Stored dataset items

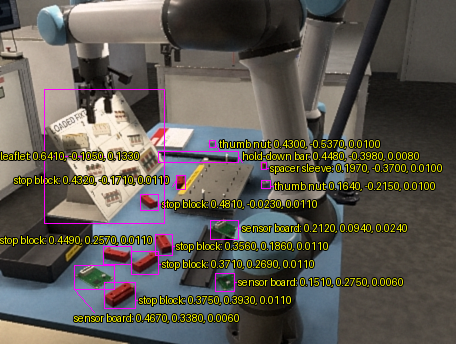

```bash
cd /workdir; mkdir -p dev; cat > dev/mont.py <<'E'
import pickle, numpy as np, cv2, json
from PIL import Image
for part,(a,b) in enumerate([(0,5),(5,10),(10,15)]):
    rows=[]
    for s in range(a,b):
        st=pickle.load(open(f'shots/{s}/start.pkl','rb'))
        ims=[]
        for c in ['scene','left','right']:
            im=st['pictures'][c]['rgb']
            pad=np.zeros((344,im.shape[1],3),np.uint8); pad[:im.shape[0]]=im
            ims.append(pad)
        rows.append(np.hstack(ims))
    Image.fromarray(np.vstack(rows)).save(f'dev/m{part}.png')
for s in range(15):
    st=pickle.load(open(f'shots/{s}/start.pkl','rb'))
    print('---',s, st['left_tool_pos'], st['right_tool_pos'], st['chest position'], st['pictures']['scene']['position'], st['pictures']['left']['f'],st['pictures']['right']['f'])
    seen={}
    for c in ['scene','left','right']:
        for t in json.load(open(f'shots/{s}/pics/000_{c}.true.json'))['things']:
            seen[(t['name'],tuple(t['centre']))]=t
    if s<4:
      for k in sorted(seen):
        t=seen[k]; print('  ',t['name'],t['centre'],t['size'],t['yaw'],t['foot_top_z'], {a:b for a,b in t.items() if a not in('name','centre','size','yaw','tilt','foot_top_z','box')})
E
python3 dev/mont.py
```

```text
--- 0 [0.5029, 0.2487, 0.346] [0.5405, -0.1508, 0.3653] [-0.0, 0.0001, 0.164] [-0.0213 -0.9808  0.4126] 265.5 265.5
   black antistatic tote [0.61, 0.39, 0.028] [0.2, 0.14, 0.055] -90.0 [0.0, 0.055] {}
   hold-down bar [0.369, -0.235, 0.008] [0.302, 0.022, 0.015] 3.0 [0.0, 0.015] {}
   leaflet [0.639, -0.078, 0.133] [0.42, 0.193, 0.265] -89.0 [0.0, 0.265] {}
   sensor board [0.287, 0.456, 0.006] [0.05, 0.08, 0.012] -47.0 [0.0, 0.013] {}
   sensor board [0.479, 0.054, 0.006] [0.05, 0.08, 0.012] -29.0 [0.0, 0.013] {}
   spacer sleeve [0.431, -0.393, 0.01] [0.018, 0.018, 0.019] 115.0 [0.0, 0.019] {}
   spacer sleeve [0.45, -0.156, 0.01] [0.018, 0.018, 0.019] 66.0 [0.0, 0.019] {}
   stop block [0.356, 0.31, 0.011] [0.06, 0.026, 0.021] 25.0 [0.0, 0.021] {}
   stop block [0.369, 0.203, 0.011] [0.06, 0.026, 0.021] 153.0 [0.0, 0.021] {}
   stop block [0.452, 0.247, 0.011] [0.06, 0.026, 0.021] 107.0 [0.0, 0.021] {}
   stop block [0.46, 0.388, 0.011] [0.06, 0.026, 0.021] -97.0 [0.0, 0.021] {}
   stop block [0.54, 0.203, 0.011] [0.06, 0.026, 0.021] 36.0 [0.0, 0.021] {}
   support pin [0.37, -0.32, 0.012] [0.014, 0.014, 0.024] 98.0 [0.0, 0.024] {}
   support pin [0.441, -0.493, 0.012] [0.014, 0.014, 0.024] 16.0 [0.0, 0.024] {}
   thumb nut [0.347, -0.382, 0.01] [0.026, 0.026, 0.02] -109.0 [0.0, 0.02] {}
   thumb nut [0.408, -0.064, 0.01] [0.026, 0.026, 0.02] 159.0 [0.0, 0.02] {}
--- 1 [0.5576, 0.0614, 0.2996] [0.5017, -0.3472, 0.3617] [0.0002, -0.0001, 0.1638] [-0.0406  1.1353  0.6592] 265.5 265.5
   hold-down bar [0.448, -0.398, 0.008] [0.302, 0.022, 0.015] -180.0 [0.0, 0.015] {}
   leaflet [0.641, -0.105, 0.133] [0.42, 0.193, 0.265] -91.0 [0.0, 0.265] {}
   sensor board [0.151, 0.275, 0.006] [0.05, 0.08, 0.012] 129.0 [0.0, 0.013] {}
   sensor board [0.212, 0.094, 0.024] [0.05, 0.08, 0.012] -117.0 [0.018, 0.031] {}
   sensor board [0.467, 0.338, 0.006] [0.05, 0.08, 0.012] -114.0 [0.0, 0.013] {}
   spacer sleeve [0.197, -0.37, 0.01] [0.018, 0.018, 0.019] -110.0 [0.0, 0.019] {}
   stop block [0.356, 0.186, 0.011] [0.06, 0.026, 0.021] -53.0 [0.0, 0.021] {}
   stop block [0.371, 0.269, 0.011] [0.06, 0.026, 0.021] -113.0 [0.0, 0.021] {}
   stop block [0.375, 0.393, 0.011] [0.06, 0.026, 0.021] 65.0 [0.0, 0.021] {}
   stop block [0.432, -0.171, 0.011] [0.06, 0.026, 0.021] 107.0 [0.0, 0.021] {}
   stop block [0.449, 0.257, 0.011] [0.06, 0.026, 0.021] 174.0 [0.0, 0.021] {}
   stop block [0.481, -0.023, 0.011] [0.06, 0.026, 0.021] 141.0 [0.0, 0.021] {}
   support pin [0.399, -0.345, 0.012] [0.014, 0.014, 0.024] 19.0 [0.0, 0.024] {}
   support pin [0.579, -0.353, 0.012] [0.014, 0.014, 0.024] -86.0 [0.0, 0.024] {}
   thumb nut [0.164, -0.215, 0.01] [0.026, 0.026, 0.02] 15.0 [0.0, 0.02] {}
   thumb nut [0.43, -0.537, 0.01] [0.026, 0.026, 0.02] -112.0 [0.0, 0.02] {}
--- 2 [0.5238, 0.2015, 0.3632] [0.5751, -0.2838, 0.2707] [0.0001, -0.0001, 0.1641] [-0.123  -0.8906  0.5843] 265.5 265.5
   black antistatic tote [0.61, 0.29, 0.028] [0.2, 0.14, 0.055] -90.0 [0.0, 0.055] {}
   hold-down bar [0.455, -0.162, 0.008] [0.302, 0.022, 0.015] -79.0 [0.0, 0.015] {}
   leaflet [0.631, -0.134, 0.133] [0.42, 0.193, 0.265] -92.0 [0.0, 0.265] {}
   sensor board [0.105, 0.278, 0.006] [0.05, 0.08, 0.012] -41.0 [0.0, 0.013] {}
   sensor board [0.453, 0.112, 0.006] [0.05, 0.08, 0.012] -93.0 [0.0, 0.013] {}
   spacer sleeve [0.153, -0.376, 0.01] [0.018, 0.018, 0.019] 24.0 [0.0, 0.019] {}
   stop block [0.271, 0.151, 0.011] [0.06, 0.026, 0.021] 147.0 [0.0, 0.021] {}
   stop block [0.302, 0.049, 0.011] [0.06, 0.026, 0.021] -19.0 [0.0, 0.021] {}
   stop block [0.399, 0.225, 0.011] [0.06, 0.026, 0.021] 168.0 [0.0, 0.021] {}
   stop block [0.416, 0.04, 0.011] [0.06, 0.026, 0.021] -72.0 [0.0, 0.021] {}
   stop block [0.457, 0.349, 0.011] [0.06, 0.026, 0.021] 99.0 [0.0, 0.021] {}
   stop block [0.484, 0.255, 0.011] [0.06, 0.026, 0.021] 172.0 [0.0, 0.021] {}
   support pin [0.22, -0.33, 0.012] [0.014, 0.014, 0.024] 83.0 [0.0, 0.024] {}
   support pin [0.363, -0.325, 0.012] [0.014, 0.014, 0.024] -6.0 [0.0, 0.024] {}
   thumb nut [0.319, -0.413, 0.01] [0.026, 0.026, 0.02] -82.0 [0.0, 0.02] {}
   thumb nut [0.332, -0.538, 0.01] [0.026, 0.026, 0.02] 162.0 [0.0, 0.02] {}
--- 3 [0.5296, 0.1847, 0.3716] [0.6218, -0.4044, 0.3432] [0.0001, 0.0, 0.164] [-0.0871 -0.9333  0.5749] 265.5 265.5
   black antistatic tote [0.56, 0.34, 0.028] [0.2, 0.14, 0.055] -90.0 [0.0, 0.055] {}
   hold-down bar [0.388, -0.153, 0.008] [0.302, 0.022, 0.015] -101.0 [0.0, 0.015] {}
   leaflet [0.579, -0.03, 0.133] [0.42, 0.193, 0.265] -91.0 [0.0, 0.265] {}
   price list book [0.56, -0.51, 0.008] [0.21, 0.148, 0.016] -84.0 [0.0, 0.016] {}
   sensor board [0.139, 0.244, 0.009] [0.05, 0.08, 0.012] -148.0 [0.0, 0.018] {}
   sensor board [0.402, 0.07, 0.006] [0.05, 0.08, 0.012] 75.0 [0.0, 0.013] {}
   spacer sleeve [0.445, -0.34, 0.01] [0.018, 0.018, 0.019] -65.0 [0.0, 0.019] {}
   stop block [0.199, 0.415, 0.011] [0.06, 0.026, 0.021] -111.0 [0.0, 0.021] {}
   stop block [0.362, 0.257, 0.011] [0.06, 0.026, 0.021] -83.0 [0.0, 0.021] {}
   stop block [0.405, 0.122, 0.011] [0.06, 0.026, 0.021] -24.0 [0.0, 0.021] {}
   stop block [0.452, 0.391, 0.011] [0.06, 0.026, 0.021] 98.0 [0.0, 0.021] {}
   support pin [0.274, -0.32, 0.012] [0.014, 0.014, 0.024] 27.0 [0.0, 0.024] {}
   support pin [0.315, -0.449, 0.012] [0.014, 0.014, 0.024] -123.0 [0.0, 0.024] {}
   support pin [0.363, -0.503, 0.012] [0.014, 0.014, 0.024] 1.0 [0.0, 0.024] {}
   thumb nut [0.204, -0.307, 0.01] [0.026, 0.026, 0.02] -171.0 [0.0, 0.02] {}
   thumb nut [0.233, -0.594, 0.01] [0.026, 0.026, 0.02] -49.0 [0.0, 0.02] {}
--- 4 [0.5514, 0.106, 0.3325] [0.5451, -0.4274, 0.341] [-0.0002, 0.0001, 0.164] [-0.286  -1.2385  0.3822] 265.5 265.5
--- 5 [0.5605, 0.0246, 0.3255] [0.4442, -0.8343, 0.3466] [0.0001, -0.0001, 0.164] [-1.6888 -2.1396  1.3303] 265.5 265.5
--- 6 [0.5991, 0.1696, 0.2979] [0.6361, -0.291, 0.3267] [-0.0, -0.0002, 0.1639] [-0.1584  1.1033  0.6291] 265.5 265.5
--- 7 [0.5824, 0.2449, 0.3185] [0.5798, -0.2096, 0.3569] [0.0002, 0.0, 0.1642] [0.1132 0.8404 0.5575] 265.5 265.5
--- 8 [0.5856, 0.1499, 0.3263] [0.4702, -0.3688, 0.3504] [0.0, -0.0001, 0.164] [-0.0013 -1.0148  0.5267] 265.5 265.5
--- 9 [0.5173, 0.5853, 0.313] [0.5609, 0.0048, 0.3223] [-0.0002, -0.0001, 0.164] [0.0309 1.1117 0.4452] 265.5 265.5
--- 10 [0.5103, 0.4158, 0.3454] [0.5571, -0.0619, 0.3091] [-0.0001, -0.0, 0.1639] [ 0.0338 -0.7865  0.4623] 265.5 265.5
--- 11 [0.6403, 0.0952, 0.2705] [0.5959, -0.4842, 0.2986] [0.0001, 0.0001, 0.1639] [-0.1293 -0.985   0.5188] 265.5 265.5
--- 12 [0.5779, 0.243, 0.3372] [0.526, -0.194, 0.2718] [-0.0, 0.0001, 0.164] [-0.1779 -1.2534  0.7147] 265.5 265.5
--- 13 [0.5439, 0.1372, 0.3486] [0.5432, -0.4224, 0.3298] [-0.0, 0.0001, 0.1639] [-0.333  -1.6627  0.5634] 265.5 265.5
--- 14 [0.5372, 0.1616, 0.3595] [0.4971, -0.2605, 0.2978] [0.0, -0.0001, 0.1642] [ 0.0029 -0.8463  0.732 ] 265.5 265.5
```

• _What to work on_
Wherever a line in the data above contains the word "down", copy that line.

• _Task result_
   hold-down bar [0.369, -0.235, 0.008] [0.302, 0.022, 0.015] 3.0 [0.0, 0.015] {}
   hold-down bar [0.448, -0.398, 0.008] [0.302, 0.022, 0.015] -180.0 [0.0, 0.015] {}
   hold-down bar [0.455, -0.162, 0.008] [0.302, 0.022, 0.015] -79.0 [0.0, 0.015] {}
   hold-down bar [0.388, -0.153, 0.008] [0.302, 0.022, 0.015] -101.0 [0.0, 0.015] {}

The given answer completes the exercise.